North by South

Every five years, the largest and supposedly most important festival of contemporary art, called Documenta, transforms the small, buttoned-down town of Kassel in the middle of Germany into the epicenter of the global art world. The 100-days long event was established in 1955 in an attempt to revive Germany’s and Europe’s art and cultural scene, both countering and washing off the taste of two decades of Nazi repression. Back then people called it the “museum of 100 days”. Over the years, the Documenta has grown into an event of mindblowing proportions. Even art professionals and frequent biennial visitors are blown away by its ever-growing size and amount of artworks and events, reaching far beyond the museum walls.

This year’s 14th edition continues to push the boundaries. For the first time in its history, Documenta is taking place in not only one but two cities, Athens and Kassel, under the controversial title “Learning from Athens”. About his decision to split up the festival between two locations Adam Szymczyk, d14 Artistic Director, said: “This one is trying to stay out of focus. It is not so much about making a point, but about showing different posibilities from so many different points of view. The logical consequence was to have it divided between two cities.”

Documenta is known for being a political exhibition, addressing contemporary issues in society head-on, and thus acting as a signpost for formal and thematic trends in the years to come. So it seems only natural that, in a year like 2017, themes related to the current global refugee crisis feature in multiple variations. Many artists deal either directly or indirectly with migration, transit and transitions, trade routes and nomadic cultures. One of the pretexts for Documenta 14 is to leave the northern European comfort zone and look at these issues from the global South, if necessary to change perspective and assume a position akin to the South as a State of Mind (which is also the title of Documenta 14’s ongoing publication series). So rather than representing other people’s struggles, we are called upon to learn from those who are struggling themselves. Naturally, that also includes minorities like the nomadic Sámi people. Even though they don’t live in the south by any means but inhabit the most northern regions of Europe, their culture and livelihood are also threatened by neoliberal politics and globalist expansion. One major threat for the Sámi comes with new legislation that prevents them from herding reindeer according to their thousand-year old tradition.

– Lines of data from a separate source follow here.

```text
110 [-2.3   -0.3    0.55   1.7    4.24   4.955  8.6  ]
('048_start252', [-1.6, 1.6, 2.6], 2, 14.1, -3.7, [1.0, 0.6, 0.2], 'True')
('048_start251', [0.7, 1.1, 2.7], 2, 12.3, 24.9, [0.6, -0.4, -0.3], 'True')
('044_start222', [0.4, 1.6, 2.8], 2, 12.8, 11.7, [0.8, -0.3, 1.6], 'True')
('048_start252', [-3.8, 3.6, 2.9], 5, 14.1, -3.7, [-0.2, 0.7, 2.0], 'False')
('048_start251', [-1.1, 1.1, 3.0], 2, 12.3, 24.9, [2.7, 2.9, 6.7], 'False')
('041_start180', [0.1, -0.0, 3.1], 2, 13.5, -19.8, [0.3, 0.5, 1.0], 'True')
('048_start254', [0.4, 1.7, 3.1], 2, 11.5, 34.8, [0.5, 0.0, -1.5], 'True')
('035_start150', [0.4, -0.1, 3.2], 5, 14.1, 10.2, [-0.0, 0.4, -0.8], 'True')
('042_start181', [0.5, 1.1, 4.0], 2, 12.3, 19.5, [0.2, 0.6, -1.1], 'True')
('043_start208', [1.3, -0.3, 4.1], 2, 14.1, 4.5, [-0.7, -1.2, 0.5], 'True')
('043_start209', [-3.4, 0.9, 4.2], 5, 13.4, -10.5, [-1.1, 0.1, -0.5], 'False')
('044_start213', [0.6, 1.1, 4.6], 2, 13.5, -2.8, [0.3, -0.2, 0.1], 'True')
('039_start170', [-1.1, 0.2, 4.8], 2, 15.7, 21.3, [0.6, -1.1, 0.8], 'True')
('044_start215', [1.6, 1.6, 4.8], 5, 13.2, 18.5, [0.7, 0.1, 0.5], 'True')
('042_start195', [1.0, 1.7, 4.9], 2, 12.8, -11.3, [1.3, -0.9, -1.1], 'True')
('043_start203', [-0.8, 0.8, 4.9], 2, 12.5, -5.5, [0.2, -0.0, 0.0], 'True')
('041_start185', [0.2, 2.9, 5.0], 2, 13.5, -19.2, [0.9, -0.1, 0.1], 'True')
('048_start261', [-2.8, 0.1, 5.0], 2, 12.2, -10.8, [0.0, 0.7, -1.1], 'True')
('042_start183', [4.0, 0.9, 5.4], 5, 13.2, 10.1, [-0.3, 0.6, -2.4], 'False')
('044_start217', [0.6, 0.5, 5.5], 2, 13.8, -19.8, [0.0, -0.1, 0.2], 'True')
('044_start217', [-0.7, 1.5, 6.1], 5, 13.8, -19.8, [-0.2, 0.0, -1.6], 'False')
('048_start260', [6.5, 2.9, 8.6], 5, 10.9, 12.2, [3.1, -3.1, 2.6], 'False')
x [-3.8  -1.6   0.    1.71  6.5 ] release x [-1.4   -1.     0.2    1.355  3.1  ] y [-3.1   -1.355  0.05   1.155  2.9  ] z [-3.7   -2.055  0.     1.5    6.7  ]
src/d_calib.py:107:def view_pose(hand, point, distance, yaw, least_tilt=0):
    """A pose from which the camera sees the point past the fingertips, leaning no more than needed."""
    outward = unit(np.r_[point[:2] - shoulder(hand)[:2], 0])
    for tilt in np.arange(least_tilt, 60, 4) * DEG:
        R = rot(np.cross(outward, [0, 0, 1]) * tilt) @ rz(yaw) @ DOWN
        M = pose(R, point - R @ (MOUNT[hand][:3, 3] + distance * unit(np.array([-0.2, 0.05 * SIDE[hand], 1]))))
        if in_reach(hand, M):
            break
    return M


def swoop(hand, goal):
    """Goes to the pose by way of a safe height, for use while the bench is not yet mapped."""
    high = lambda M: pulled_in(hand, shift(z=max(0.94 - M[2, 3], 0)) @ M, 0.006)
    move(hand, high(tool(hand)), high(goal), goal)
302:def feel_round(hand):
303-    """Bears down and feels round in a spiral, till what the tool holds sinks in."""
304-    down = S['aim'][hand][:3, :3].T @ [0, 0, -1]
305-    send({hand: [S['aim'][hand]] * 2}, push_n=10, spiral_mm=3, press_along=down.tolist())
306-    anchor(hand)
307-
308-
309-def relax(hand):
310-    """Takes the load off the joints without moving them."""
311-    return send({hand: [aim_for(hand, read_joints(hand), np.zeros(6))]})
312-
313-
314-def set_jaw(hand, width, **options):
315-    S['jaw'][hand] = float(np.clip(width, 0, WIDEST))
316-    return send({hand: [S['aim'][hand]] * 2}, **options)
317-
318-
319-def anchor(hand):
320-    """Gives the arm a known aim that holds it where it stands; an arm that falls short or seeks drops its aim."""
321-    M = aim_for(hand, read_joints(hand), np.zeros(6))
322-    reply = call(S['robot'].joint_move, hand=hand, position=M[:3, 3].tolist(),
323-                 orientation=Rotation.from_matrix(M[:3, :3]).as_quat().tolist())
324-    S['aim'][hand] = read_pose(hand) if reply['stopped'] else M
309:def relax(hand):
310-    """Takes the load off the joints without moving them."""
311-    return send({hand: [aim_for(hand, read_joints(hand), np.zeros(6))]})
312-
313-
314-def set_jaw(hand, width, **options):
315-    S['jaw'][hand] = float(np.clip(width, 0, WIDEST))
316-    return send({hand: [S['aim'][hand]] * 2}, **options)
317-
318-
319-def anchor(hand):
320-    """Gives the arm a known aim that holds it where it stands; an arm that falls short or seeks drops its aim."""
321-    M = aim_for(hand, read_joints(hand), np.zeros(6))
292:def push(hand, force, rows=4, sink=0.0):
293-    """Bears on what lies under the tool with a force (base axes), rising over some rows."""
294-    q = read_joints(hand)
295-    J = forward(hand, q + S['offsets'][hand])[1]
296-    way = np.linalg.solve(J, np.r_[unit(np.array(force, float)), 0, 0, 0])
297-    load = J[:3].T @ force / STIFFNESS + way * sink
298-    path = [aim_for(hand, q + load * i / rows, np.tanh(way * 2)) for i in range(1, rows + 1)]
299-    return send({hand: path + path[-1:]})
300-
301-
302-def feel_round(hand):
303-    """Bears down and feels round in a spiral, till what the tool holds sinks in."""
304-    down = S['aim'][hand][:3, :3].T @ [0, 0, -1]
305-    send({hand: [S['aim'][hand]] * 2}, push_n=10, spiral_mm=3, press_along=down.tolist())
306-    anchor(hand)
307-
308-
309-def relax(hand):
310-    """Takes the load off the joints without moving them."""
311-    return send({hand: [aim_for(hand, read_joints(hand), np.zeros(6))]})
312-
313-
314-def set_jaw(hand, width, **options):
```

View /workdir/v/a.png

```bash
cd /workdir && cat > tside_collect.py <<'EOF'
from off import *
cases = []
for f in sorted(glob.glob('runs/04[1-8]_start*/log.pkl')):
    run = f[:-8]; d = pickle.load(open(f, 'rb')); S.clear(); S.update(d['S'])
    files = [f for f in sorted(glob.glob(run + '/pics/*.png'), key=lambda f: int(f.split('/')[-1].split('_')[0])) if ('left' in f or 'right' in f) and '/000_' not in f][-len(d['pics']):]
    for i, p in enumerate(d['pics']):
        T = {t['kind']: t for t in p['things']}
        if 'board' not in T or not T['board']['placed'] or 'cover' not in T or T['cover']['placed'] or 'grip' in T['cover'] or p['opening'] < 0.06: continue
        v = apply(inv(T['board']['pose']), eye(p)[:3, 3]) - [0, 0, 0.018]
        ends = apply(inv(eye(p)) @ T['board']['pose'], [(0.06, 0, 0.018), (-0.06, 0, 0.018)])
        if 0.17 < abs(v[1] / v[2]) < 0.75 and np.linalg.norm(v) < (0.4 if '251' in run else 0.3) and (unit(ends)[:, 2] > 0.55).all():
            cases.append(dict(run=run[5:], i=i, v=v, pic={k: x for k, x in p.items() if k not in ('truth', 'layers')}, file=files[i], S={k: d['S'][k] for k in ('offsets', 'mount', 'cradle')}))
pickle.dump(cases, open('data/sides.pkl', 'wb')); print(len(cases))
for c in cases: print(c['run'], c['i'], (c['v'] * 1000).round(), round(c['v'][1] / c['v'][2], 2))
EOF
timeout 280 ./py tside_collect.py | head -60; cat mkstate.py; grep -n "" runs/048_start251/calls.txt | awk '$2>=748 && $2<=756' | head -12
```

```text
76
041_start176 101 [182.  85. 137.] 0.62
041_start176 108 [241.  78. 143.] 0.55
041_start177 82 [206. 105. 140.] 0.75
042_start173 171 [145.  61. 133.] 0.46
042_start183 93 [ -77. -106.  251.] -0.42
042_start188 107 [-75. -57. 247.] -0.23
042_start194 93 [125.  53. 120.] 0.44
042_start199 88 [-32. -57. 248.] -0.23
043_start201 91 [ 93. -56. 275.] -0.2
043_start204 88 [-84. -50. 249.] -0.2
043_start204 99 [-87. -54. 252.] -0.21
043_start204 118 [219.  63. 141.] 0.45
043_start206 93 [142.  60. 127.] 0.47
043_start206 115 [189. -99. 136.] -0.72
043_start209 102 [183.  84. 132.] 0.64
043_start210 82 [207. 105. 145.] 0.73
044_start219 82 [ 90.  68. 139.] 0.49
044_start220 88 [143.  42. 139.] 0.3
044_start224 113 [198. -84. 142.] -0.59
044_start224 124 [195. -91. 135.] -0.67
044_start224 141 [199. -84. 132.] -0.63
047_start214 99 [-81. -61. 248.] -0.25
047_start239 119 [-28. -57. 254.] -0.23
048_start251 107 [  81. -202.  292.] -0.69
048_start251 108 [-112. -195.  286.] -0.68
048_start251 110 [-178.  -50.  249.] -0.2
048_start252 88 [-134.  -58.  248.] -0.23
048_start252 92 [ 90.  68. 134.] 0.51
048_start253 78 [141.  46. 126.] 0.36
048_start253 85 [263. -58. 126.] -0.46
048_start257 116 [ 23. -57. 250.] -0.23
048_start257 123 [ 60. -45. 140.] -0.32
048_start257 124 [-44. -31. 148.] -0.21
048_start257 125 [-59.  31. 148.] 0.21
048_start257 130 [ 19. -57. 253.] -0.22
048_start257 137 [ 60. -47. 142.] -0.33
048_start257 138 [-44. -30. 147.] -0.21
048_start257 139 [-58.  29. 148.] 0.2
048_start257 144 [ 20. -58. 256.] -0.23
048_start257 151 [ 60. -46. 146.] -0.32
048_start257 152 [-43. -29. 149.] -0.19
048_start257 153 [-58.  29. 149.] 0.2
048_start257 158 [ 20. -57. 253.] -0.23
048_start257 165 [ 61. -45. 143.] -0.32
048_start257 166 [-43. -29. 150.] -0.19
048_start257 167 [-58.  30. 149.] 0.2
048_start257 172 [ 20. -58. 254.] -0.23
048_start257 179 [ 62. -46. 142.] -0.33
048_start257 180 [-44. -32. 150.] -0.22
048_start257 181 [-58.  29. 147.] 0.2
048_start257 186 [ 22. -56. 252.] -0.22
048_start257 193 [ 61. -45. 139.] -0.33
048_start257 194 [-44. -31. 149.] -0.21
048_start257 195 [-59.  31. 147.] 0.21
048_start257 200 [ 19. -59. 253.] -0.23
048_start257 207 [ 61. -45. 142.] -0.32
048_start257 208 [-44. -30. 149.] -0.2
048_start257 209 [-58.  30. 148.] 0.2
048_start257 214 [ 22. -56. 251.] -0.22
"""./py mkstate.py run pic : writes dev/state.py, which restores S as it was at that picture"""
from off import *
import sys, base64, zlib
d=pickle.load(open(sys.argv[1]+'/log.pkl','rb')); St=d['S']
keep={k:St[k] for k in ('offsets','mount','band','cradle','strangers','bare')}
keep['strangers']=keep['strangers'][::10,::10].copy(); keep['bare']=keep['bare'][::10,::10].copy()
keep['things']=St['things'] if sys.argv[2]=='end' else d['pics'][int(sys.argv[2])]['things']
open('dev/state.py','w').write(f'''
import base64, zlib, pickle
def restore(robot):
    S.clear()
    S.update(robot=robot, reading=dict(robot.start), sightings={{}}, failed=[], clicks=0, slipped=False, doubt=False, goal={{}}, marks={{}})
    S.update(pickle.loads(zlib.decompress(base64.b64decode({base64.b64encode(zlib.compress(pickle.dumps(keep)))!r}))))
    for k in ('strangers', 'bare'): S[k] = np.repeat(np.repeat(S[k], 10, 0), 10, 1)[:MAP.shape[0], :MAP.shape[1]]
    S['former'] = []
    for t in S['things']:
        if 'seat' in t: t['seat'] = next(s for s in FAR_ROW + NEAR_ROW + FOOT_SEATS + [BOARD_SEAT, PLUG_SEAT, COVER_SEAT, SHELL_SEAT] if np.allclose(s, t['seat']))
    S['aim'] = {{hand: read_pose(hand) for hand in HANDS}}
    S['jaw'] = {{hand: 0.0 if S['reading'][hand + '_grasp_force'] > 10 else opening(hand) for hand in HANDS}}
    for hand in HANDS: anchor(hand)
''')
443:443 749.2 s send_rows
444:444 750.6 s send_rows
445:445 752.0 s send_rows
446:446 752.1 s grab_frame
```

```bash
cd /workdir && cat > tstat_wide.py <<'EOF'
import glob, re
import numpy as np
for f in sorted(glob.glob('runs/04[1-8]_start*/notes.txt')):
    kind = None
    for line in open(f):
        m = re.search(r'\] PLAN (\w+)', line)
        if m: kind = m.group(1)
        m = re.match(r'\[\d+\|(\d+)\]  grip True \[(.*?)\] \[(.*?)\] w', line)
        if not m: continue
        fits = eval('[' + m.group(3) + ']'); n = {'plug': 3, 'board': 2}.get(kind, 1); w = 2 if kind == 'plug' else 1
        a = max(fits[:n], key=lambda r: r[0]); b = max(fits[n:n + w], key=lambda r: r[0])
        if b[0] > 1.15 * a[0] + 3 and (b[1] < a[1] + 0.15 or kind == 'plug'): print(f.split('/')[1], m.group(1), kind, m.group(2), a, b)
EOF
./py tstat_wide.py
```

Máret Ánne Sara, born 1983 in Hammerfest, Norway, is one of many Sámi artists present in this Documenta. In a series of works, she aims to raise awareness for their struggle with state interventions that prohibit them from living the way they are used to. Her brother, Jovsset Ánte Sara, recently won an important trial against the Norwegian state and managed to defend the property rights of the Sámi against the 2007 Reindeer Herding Act, which constrains herd sizes to an unacceptable minimum.

Máret Ánne Sara, Pile o’ Sápmi, installationMáret Ánne Sara, Pile o’ Sápmi, installation

Pile o’ Sápmi draws upon spiritual, ecological, and political concerns. It references “Pile of Bones,” the Indigenous name for the place where the Cree nation stacked buffalo bones to anchor the animals’ spirits to the land, thereby ensuring their continued presence in what is today known as Western Canada. The artist also refers to the brutal colonial history of North America, when millions of bisons were killed in the 1800s and their bones ground into fertilizer or shipped overseas, where it was made into fine buffalo bone china and sold to wealthy European families. As a nod to the way that this destructive history now mimics what is taking place in regard to the reindeer culls in Norway, Sara commissioned a porcelain necklace made from ground reindeer bones. Its exaggerated size, almost absurdly proportioned relative to the human body, is deliberate. Sara notes that many city mayors and governmental leaders wear elaborate neckpieces adorned with crests as a demonstration of prestige and power. She intends her necklace to serve a similar function.